Ces inquiétudes illustrent les situations complexes qui opposent militants écologistes et investisseurs. Le passage des voitures à essence aux voitures électriques nécessite l’utilisation de minéraux rares pour les batteries et les puces informatiques. Mais ces minéraux ne sont pas toujours extraits proprement. Les consommateurs sous-estiment souvent les dégâts causés à l’environnement pour produire des véhicules électriques. Par ailleurs, Amnesty International a donné des exemples de violations des droits de l’homme dans des installations minières à l’étranger utilisées pour la fabrication de batteries. L’organisation dénonce l’utilisation d’enfants dans les mines en République Démocratique du Congo.

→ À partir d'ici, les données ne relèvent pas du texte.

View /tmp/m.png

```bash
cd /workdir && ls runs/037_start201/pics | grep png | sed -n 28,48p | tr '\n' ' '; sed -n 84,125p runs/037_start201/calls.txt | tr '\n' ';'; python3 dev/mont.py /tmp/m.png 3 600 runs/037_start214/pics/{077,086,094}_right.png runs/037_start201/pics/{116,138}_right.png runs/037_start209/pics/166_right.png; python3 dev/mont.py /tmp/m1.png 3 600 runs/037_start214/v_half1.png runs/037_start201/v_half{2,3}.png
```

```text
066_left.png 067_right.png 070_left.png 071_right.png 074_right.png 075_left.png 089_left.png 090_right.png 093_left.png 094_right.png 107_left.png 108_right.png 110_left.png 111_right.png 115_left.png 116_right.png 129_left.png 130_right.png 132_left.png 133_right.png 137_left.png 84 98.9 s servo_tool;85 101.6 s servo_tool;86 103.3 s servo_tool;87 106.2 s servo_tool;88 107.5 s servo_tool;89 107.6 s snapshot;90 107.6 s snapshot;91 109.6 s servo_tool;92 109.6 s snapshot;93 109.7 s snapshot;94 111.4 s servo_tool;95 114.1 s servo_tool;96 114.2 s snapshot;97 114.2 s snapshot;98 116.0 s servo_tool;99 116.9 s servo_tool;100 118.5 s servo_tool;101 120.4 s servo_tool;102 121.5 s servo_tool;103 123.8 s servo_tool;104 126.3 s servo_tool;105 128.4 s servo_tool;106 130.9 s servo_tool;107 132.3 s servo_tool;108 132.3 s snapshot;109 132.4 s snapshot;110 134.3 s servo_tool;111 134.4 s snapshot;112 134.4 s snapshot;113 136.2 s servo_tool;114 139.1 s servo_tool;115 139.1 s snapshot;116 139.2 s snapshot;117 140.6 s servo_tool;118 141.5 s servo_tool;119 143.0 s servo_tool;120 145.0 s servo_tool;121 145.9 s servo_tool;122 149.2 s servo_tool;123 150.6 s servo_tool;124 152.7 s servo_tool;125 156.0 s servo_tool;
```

L’extraction des ressources naturelles a également été très controversée au Groenland. Au printemps dernier, ce pays de 56 000 habitants s’est rendu aux urnes pour déterminer l’avenir d’un énorme gisement de minerai. Au final, c’est le parti de gauche Inuit Ataqatigiit qui l’a emporté, à la grande joie des écologistes. Les autorités groenlandaises auraient l’intention d’interdire l’extraction de l’uranium dans le pays et ont cessé de délivrer de nouvelles licences pour l’exploration pétrolière au large des côtes.
Source : Yahoo Business News.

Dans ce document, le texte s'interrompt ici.